I, you know, was tricked into clicking this link.

[00:15:41] Brent Sanders: Yeah, right, right. Cool. Well, I mean, it's been, it, it's such a cool topic and as you point out like it, this is the worst it's gonna be. I am really bullish on, obviously it as a, you know, category, but I'm really bullish on the idea of fine tuning or building your own custom models.

And I, you know, I've been doing that in other domains, less so large language models, but like, and it gets back to this problem of like, Hey, you need the data to train the model. And so organizing your data and thinking about how you're gonna train a model, you need to have a statistical significance.

You're gonna have, you know, thousands upon thousands of records to say, this is the, this is the prompt, this is the response, or this is the thing and this is what I expect to be predicted. So, you know, I think as we look at deals, as we look at new businesses, that is. Or even our own businesses. That's always kind of an interesting thing of like, okay, well what information do we have?

What information could we use to train and are we structuring it in a way that it's accessible? So that's always kind of a fun thing to be thinking through.

[00:16:47] Colin Keeley: Yeah. That would be the compelling argument for like all the vertical market software companies. Not that they're just gonna be recreated in AI and be super competitive, but like what kind of unique data do they have in that you could leverage with AI models?

[00:17:01] Brent Sanders: Yeah. Yeah, I think it's, that's, that's where I'd like to spend more time in the, in the coming year.

[00:17:10] Colin Keeley: That was sweet. I know you gotta run, you know, quickly here. Anything else you wanna cover quick?

[00:17:14] Brent Sanders: No, no. We'll talk about, I, I did a book report, I publish it and we can talk about on the next one, but wanted to get something on, on record, on tape.

I have this one quick story since we have like a minute left here. So I started getting into tennis and I got into it because my parents were moving outta my childhood home and like giving away a bunch of stuff. And on the pile was a few tennis rackets. I was like, I'll salvage these and you know, maybe I'll get into tennis someday. So I started getting into it more and more. I've been playing with these rackets and getting 'em like re strong and everything. And I took a lesson in Austin and the guy's like, you have a weird swing. Let me see your racket. And it turns out I've been playing with a racket design for old ladies for like two years now.

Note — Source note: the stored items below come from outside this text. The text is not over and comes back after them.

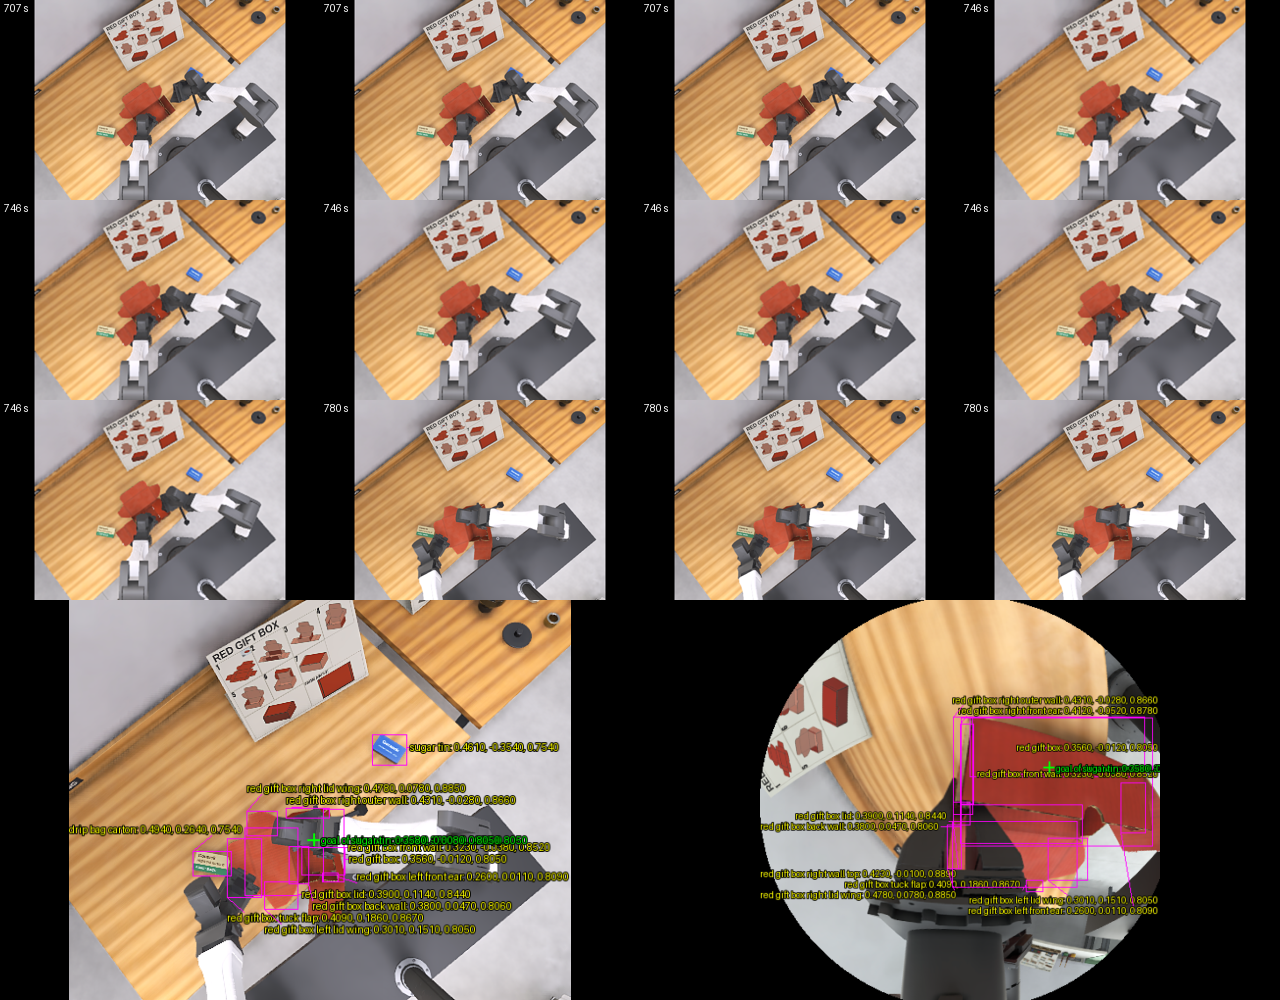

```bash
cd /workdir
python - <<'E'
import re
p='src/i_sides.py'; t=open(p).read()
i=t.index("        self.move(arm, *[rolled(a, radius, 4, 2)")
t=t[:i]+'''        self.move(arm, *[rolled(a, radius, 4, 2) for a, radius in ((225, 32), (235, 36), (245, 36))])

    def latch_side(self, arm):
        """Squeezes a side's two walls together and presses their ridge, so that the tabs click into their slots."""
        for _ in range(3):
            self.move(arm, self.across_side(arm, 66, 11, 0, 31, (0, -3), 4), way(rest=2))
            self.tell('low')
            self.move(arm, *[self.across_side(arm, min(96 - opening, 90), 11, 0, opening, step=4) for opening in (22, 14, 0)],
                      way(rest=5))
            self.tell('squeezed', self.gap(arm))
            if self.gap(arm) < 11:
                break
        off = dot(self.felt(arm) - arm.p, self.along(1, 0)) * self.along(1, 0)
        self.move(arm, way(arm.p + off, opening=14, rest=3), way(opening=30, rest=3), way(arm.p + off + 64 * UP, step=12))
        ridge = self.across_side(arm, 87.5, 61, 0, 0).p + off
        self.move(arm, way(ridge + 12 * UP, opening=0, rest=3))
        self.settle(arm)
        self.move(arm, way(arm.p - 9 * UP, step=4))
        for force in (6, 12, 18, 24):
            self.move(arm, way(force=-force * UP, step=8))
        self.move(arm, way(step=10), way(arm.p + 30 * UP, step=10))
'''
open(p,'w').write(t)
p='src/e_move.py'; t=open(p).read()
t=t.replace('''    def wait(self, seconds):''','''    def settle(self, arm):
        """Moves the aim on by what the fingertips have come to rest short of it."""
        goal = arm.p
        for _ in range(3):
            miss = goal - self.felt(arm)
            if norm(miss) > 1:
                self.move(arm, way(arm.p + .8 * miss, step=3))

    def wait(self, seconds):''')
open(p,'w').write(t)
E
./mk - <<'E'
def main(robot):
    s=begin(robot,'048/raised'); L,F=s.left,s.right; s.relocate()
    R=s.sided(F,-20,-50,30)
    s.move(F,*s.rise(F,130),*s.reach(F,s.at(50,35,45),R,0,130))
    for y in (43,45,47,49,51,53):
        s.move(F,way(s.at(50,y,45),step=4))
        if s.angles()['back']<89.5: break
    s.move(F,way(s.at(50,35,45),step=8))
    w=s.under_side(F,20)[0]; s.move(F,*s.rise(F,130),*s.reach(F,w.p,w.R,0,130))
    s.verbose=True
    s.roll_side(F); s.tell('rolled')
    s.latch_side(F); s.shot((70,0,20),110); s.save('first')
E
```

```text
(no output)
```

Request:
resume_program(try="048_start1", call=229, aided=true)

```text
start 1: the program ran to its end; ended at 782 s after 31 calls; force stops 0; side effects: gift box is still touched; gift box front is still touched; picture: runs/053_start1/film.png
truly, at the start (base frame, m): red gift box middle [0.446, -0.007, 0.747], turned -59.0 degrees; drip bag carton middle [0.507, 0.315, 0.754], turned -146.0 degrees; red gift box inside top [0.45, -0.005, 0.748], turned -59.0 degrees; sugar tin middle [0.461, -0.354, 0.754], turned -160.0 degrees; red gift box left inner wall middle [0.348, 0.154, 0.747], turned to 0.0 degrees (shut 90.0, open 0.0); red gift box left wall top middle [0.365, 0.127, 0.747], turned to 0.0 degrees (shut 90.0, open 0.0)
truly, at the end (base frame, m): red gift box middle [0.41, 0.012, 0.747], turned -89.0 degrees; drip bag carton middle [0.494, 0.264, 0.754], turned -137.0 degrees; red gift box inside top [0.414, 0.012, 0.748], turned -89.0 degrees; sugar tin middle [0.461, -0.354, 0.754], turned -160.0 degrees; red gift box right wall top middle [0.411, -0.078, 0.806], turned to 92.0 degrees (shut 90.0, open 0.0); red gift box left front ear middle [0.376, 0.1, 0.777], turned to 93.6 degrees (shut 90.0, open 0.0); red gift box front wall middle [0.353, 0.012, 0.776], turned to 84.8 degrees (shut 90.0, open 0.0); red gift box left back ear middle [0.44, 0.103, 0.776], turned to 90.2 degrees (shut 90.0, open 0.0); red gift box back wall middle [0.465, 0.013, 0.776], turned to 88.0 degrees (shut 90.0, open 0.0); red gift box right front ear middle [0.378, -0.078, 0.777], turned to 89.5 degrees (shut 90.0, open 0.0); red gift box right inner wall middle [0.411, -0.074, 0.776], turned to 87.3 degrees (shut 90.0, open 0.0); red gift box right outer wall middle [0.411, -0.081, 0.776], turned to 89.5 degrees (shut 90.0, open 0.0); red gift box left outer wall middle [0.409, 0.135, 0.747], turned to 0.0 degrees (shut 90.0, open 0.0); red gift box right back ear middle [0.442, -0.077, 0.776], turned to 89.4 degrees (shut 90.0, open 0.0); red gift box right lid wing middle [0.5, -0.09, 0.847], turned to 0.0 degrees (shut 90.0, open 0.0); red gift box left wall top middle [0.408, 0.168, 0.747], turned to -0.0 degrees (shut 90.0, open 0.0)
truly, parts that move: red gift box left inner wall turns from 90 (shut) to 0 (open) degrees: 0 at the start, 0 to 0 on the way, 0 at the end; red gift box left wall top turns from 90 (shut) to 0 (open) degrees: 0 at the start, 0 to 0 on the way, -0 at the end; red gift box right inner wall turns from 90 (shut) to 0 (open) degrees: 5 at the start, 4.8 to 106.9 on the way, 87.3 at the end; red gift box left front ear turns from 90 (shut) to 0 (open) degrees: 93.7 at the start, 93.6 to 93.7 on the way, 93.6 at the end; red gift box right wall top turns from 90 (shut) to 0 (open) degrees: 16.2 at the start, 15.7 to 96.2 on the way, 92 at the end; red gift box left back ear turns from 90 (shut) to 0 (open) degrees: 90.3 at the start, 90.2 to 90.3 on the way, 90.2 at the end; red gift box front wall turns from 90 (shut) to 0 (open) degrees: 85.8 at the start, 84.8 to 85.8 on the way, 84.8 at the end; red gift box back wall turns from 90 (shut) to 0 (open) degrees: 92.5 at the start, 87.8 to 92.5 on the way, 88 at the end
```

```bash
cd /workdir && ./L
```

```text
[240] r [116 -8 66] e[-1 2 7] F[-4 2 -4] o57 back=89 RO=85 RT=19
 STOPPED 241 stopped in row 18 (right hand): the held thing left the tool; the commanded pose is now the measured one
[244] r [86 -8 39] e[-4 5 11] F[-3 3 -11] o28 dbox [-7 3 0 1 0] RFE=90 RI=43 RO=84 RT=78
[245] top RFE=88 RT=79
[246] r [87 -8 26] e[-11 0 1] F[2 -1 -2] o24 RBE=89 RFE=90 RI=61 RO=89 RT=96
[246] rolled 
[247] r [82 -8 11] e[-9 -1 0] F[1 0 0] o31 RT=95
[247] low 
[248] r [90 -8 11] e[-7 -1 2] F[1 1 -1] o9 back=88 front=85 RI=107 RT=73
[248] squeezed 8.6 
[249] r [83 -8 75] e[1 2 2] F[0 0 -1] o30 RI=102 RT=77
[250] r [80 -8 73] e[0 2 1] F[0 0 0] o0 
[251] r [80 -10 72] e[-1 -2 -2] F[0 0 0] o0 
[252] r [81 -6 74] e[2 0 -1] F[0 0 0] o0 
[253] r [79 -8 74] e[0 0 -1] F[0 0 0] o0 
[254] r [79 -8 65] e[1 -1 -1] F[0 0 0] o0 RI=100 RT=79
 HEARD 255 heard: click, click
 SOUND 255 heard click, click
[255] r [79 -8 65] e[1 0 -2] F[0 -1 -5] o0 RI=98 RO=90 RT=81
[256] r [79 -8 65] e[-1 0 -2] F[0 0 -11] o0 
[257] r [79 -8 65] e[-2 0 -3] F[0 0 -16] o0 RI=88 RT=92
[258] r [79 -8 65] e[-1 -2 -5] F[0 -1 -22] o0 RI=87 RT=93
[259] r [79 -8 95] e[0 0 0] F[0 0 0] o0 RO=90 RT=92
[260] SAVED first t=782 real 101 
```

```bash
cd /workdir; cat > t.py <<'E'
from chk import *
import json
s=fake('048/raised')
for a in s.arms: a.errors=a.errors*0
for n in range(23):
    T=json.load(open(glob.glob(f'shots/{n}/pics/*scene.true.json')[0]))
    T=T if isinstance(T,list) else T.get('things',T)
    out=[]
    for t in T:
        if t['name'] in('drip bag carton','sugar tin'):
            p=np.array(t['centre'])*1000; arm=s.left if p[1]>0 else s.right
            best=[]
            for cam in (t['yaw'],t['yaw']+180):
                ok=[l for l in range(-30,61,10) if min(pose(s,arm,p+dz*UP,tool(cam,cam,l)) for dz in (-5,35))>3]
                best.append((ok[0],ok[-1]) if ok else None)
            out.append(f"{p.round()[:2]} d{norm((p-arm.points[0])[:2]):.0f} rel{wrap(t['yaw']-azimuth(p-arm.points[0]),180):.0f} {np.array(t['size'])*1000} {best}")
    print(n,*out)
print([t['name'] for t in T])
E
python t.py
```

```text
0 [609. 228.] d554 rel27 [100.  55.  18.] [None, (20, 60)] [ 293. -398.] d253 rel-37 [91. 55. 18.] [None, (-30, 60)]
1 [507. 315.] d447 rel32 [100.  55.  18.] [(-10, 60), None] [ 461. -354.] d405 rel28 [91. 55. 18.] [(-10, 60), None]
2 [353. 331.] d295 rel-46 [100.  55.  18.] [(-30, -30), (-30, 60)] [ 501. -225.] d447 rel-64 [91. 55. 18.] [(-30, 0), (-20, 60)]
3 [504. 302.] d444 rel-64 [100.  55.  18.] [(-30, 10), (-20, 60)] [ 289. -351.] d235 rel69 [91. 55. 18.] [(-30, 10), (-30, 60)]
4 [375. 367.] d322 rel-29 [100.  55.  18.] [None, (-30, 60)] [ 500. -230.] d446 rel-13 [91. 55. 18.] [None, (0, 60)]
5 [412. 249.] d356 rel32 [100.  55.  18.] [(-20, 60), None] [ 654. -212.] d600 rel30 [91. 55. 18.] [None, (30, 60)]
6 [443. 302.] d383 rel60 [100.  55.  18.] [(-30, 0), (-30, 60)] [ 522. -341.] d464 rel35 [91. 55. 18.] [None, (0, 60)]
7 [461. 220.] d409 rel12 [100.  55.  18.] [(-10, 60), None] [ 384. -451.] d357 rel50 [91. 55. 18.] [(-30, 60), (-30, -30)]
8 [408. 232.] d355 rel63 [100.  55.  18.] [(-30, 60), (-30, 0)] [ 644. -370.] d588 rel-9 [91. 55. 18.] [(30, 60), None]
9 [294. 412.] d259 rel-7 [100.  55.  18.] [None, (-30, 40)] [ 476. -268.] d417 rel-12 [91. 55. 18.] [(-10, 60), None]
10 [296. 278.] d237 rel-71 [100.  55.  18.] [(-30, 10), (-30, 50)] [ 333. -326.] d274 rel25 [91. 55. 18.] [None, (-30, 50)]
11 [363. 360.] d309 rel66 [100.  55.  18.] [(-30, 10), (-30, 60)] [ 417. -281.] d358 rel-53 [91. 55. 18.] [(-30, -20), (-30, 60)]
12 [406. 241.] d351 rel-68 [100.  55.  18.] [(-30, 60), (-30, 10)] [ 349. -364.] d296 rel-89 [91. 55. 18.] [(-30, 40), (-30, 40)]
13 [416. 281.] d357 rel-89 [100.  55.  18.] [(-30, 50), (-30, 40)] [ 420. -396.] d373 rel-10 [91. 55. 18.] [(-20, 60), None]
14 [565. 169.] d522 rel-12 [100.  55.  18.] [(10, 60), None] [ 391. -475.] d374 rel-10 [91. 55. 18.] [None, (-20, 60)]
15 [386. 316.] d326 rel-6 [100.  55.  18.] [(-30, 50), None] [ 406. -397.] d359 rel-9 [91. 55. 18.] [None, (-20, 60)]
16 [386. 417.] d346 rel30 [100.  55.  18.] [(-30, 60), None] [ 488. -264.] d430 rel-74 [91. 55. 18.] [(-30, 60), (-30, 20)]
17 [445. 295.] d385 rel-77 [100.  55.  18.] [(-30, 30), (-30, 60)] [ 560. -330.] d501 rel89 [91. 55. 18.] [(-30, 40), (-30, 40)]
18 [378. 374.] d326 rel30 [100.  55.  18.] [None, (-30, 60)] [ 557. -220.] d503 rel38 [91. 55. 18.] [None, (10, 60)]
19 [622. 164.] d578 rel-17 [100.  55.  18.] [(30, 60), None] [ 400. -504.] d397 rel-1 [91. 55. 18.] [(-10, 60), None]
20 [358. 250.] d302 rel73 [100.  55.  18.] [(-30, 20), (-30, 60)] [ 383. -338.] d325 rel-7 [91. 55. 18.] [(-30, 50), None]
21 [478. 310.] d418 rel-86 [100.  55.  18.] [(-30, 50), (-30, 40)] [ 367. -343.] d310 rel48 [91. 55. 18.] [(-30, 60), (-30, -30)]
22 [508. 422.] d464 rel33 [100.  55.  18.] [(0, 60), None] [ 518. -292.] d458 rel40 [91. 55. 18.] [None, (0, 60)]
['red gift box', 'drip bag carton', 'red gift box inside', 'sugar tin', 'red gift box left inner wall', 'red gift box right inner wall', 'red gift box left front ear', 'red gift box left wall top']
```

[00:17:58] Colin Keeley: And it's

amazing big

swing where basically like pull back because it's designed to give old women more power so they could get the ball over the court. And so yeah, he handed me a men's racket. And a men's racket is like, I don't know, two to three times the weight and way thinner. It looks like, you know, a child's toy versus like a real tennis racket.

[00:18:15] Brent Sanders: So have you, did you, did you buy a, a men's racket?

[00:18:21] Colin Keeley: I do, I now am playing with a men's racket. And it's amazing. Good. The game is so much easier. Yeah, it's,

[00:18:26] Brent Sanders: I bet, I bet That's great to hear. Yeah. How does it, is it the strings that are giving it more sort of like bounce?

[00:18:33] Colin Keeley: It's both, the strings are designed differently, but like you can mix and match strings and then the weight is different.

And then like the actual, I mean, the racket is, I think stiffer and substantially heavier.

[00:18:45] Brent Sanders: Nice.

[00:18:46] Colin Keeley: It's probably like three times the weight. Yeah, it is wild. But anyway, that was just my little bit.

[00:18:51] Brent Sanders: Cool. Well hey, it was good to chat. Thanks for listening to everybody and talk to you guys soon.

[00:18:58] Colin Keeley: Yeah. Take care.